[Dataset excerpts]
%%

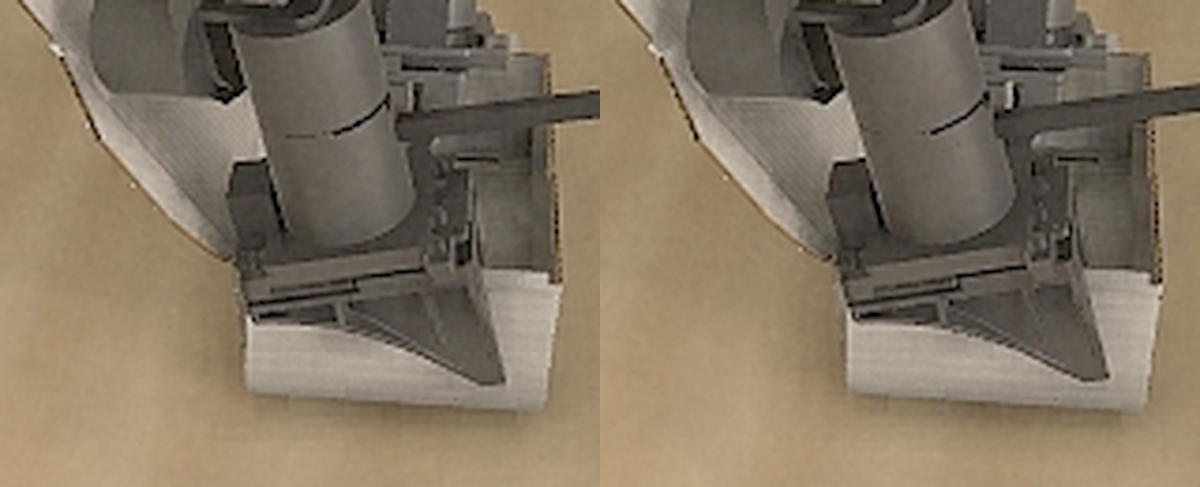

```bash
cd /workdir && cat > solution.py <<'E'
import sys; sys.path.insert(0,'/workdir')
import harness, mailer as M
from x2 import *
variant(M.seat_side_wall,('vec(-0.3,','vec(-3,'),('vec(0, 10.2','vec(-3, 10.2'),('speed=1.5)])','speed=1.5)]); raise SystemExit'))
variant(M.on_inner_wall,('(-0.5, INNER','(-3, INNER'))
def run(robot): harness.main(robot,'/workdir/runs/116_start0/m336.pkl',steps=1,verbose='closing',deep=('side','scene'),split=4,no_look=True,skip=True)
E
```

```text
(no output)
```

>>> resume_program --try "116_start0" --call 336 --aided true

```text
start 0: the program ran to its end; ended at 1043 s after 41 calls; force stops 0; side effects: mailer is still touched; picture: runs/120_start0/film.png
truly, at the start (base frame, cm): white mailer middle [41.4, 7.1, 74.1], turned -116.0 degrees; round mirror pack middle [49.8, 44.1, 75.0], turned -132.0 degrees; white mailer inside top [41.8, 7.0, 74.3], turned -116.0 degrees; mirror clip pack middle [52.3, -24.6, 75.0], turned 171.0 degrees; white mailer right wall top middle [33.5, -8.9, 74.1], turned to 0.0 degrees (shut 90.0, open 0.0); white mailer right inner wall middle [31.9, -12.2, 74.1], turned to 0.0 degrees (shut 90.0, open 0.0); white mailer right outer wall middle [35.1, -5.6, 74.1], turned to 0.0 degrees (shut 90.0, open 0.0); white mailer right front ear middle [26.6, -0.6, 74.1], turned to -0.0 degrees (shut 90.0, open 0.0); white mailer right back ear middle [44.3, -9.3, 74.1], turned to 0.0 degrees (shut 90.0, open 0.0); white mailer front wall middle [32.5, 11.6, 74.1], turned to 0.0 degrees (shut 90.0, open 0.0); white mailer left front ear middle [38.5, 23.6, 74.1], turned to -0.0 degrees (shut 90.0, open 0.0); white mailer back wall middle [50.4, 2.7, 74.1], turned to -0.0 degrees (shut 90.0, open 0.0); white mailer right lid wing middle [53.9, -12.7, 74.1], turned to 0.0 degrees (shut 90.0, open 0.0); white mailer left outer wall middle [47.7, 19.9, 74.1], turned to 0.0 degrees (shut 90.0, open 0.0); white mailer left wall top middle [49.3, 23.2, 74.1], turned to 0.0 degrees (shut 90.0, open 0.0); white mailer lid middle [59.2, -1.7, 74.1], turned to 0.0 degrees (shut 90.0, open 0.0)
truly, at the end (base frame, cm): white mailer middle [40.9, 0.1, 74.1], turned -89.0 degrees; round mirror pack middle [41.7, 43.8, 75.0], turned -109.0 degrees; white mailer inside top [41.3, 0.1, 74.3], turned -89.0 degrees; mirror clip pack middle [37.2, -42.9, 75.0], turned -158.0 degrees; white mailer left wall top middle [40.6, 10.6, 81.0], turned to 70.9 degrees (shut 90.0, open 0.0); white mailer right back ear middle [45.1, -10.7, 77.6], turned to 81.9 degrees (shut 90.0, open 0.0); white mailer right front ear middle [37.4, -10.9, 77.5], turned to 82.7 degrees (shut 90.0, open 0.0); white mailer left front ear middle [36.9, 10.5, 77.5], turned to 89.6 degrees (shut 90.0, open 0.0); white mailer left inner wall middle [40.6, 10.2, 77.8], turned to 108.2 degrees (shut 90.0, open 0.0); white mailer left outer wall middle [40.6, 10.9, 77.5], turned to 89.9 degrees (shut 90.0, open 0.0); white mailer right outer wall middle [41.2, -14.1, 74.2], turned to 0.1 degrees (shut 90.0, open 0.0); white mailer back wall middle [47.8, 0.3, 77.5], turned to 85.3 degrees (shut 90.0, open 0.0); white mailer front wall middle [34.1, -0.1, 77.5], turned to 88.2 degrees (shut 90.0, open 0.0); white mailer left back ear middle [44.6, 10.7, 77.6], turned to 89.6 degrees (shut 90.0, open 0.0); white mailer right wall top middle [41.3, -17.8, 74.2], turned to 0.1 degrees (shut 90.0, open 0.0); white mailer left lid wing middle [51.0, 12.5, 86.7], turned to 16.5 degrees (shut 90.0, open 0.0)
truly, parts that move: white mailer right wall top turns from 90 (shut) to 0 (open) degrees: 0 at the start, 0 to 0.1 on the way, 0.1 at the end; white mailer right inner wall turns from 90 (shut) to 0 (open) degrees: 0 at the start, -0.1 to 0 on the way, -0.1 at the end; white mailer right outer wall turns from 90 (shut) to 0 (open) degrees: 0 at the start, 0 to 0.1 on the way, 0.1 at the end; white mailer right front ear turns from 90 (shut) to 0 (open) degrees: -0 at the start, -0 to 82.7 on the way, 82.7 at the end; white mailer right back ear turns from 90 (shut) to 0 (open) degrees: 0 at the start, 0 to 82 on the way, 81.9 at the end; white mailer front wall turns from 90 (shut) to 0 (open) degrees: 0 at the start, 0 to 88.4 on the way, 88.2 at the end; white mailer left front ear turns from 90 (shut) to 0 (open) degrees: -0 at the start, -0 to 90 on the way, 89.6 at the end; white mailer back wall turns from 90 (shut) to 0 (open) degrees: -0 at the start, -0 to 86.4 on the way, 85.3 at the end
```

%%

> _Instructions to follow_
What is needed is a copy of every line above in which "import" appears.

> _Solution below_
import sys; sys.path.insert(0,'/workdir')
import harness, mailer as M
from x2 import *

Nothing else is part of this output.